Where did these symbols come from? There are several theories of why “X” has come to represent a kiss. The more popular explanation is that “X” is a stylized representation of two mouths touching each other. Another hypothesis is that according to “The Science of Kissing: What Our Lips Are Telling Us” By Sheril Kirshenbaum, “It was during the Middle Ages that a businesslike kiss was employed as a legal way to seal contracts and business agreements. Many men did not know how to read and write, so they would draw an “X” on the line and kiss it to make it legal. This carried over into the way we write “X” today to symbolize a kiss, as well as the expression “sealed with a kiss.” The kiss between a bride and groom was also viewed as marking a kind of legal business agreement, crystallizing all the responsibilities marriage entailed.”

As to the letter “O”, tracing its origin as to how it came to signify a hug proves to be more challenging. From the bird’s eye view, it may look like two persons hugging each other. In an unconfirmed theory proposed by Leo Rosten in his book “Joys of Yiddish”, it is said that illiterate Jewish storekeepers and peddlers used an “O” sign instead of an “X” to check off payments from their customers. This is because “X” reminds them of a cross which for them represented their execution and persecution.

2. Teddy Bear

The Teddy bear is a favorite among young couples. It may be given as is or it may also be placed in the middle of a bouquet of flowers.  This adorable cuddly synthetic creature was named after the U.S. President, Theodore Roosevelt.
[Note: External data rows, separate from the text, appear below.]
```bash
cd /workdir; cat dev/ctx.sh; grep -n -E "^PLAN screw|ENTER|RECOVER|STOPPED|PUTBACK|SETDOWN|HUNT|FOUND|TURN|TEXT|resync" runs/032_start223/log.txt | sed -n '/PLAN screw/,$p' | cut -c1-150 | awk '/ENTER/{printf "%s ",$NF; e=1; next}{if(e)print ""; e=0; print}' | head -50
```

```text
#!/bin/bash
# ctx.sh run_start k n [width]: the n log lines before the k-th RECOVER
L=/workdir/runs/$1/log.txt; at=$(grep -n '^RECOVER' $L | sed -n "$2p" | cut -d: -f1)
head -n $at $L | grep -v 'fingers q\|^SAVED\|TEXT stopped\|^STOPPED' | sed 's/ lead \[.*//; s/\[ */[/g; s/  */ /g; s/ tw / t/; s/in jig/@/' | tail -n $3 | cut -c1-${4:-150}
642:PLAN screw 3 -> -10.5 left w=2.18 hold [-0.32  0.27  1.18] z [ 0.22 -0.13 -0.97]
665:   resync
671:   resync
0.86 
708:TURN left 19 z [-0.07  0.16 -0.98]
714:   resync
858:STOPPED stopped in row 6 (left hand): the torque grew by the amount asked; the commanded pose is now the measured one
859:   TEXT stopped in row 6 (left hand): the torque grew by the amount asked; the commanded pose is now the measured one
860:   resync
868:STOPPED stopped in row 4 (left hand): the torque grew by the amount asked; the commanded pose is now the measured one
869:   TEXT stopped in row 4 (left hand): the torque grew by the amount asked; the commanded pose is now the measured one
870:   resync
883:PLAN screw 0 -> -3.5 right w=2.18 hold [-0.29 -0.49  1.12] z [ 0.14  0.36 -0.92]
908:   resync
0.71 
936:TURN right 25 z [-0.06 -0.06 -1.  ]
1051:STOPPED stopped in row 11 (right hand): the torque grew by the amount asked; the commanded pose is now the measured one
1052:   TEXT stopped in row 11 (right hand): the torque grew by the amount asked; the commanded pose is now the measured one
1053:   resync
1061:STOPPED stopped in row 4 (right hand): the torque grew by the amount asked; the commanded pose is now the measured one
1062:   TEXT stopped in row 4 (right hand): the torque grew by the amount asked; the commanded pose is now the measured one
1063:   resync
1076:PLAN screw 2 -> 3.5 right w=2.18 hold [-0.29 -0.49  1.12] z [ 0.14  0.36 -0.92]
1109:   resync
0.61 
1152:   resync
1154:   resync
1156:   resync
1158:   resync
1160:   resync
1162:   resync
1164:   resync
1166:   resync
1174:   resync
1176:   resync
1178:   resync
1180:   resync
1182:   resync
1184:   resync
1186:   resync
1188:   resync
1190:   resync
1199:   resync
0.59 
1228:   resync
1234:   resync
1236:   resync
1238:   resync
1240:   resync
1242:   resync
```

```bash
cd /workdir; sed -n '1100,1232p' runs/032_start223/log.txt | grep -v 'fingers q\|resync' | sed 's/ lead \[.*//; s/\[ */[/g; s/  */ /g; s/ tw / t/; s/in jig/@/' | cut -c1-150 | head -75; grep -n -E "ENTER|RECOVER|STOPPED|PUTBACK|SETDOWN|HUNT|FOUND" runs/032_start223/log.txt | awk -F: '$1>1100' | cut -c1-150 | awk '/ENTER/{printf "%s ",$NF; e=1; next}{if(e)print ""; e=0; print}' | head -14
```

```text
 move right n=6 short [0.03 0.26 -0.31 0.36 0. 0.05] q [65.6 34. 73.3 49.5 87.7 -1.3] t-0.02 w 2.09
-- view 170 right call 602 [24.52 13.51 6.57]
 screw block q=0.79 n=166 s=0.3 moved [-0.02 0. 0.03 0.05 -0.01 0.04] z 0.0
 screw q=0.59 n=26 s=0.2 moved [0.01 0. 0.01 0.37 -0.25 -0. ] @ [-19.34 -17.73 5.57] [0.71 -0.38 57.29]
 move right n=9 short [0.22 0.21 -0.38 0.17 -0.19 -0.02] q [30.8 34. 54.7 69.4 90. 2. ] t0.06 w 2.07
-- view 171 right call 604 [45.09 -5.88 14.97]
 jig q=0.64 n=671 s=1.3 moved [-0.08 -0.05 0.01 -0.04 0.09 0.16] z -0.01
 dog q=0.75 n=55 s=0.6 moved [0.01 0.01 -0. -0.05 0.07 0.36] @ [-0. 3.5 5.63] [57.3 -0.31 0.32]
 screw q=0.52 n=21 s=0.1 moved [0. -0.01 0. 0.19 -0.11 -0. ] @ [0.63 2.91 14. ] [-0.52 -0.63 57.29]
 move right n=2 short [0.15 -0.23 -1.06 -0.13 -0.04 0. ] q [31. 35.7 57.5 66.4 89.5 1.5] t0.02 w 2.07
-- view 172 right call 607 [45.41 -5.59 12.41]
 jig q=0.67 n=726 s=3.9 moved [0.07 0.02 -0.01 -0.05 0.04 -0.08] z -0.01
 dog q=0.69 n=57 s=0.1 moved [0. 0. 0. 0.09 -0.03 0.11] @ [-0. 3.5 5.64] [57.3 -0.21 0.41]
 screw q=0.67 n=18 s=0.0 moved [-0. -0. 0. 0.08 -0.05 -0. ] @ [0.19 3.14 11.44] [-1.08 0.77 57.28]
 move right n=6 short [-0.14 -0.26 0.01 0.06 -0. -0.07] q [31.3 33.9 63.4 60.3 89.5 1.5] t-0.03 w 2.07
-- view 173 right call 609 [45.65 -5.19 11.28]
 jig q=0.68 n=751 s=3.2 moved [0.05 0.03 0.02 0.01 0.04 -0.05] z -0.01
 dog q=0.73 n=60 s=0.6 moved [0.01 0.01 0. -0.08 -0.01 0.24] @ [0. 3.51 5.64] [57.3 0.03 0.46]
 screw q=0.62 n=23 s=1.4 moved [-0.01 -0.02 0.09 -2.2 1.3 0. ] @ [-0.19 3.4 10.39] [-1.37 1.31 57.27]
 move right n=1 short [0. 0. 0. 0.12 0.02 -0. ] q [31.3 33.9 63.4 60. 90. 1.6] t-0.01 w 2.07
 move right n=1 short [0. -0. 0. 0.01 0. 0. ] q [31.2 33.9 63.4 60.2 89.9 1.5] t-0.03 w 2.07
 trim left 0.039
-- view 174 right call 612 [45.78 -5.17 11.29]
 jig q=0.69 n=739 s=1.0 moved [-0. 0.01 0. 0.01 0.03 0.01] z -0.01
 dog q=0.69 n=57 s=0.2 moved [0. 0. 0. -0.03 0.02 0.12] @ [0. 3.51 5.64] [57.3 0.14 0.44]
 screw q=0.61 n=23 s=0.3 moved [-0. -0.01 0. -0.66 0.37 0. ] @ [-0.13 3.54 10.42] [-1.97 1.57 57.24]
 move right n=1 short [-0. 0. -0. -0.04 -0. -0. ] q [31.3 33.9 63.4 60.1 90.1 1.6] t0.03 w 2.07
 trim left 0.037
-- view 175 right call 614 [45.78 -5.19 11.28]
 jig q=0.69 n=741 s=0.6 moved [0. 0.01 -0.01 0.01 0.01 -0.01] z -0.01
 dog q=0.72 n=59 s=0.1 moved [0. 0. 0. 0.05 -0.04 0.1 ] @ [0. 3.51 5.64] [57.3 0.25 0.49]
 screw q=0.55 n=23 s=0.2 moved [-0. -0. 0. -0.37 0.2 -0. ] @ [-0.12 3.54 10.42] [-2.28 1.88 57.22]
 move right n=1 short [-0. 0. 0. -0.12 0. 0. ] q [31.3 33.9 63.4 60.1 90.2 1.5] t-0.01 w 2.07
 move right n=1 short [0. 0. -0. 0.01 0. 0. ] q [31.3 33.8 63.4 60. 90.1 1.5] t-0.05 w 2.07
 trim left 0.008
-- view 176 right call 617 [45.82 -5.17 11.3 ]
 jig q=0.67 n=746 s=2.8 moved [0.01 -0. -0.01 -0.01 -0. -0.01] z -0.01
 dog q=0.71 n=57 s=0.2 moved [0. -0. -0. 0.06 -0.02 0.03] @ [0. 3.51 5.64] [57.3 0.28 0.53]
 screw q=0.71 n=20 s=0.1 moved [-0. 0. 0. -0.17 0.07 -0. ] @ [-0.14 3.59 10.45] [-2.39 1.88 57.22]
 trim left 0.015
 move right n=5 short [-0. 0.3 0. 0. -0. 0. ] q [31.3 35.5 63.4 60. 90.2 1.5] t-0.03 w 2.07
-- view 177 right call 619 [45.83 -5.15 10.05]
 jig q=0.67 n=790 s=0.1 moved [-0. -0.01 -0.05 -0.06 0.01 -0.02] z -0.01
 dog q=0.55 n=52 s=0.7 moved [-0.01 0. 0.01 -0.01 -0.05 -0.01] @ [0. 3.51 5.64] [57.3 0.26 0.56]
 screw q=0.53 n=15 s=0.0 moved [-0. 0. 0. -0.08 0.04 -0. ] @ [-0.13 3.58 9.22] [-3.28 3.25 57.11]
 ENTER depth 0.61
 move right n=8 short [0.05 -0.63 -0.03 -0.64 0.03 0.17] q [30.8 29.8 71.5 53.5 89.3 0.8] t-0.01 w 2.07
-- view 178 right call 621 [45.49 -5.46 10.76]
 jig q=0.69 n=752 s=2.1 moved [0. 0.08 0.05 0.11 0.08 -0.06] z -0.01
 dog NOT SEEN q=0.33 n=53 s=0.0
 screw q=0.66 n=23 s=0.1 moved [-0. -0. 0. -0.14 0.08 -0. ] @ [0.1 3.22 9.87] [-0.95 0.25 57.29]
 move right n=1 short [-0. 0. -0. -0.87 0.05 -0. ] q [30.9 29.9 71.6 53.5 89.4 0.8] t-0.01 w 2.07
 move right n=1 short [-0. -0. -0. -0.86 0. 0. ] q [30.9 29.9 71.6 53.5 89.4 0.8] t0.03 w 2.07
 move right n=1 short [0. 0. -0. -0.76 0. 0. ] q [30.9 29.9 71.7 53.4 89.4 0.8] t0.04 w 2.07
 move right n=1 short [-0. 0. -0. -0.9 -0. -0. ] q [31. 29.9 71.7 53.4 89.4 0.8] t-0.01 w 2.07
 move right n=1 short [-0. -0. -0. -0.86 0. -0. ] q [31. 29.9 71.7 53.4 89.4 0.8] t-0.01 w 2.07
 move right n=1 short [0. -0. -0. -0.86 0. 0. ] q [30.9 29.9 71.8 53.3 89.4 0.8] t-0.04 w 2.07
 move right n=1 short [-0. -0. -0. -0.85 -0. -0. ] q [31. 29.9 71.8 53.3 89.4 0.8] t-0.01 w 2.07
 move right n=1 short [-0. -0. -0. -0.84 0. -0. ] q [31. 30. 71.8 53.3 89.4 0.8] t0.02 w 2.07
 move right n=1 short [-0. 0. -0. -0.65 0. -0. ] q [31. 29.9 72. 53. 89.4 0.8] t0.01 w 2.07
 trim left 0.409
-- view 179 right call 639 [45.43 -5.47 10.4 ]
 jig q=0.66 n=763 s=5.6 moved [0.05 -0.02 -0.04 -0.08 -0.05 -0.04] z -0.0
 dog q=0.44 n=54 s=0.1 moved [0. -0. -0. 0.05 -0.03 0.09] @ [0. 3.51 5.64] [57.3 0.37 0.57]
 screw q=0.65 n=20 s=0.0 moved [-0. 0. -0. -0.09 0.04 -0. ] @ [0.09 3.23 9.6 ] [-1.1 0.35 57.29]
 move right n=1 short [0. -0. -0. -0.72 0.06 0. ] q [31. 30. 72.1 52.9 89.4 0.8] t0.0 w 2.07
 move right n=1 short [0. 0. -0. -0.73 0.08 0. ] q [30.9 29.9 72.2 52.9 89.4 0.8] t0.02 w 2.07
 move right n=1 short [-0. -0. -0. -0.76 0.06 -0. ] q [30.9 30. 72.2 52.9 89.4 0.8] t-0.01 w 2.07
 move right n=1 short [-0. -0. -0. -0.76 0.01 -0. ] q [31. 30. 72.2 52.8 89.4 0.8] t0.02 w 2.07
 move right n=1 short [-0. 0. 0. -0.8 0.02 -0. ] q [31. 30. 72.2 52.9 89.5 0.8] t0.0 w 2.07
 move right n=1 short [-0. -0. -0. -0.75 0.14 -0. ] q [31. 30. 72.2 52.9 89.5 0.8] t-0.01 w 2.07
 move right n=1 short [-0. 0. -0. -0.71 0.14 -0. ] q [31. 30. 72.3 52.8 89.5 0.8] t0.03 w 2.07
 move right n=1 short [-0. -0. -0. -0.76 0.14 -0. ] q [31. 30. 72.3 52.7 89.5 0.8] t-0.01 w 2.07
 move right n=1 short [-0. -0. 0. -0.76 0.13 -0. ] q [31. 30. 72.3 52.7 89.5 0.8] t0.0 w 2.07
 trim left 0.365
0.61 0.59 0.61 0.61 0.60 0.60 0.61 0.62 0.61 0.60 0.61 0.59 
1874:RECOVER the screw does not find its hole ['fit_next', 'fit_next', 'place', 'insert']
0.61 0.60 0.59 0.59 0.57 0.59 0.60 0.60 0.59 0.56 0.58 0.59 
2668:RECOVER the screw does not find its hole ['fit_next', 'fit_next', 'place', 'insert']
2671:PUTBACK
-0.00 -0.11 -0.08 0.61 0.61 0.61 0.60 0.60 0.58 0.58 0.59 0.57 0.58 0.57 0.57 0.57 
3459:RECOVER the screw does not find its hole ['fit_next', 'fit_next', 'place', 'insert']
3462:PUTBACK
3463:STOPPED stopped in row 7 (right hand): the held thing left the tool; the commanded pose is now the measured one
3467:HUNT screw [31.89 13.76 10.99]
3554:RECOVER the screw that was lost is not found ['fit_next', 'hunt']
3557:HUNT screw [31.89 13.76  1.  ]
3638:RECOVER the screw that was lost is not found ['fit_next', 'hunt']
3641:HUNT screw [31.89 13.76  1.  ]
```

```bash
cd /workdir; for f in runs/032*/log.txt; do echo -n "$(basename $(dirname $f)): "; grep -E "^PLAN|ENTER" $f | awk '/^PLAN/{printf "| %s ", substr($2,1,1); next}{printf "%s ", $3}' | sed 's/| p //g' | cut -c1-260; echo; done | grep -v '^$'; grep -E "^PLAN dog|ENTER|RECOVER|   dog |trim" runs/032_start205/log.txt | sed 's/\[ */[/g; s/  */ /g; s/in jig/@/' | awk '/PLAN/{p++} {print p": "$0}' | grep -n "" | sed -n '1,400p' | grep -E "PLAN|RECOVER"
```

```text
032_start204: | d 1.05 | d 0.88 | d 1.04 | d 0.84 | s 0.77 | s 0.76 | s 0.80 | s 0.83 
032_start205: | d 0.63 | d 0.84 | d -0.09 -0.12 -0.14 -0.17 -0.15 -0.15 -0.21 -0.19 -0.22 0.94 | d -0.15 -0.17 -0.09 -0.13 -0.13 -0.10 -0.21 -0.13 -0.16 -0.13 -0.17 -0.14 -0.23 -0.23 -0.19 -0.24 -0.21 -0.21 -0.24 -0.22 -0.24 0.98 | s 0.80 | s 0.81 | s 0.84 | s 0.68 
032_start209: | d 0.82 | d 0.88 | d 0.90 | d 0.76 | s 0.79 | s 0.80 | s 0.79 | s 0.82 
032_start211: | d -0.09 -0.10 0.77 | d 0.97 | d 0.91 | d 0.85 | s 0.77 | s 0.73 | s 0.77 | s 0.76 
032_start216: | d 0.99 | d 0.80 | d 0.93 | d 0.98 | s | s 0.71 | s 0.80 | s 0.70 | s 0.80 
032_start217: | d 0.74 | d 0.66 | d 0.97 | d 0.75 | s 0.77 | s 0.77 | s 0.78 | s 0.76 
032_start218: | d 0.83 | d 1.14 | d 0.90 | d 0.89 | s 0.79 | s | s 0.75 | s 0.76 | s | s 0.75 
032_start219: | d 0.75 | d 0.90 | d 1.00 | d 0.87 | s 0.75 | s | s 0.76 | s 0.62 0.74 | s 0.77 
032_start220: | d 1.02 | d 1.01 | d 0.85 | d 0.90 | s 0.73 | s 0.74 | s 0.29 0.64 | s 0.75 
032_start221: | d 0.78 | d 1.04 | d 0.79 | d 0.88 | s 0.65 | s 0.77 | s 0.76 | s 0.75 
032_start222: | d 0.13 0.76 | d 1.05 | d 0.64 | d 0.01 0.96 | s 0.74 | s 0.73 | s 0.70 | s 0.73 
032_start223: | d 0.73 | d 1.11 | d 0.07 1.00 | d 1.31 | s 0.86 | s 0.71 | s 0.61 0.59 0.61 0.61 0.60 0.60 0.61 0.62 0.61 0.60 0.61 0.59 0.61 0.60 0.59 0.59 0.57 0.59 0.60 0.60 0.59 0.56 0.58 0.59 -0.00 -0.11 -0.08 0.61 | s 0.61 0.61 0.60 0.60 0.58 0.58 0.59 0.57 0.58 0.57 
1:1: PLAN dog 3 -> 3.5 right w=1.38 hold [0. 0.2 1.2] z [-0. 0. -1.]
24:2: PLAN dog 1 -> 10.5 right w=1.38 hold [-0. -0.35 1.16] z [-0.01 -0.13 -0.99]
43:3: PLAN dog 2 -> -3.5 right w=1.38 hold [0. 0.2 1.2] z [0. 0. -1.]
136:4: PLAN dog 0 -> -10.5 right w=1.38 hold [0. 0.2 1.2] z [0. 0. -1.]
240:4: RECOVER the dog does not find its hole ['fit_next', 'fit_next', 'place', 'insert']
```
In 1902, Theodore Roosevelt was invited by Mississippi Governor, Andrew H. Longino, in a hunting trip. Because Roosevelt failed to spot a bear, what the guides did was that they clubbed and tied a bear to a willow tree so that the President can shoot it. Roosevelt refused saying that it was unsportsmanlike to kill a defenseless animal.

Upon learning the story, political cartoonist Clifford Berryman drew a depiction of the event. The cartoon was published in the Washington Post on November 16, 1902.

A Brooklyn, NY candy shop owner, Morris Michtom, came up with the idea of teddy bears after seeing the cartoon of Berryman. His wife sewed two teddy bears which he placed in the window of his shop. He then asked President Roosevelt for permission to call it “Teddy bears”.

1. Heart

Valentine’s Day is never complete without the visible presence of the universally recognized emblem of love and affection: the heart, which as we all know looks nothing like real human hearts. So, how did the infamous shape became the symbol of a profound characterization?

One theory suggests that it was modeled after a cow’s heart which was more readily available in sight in the past than a human heart. Others say that it was patterned after some anatomical features of women such as breasts and buttocks. Another compelling theory is that it was derived from the shape of the seed of the Silphium, a plant known for its contraceptive powers but is now extinct. According to legends, Roman Emperor Nero was the owner of the last known surviving stalk of Silphium.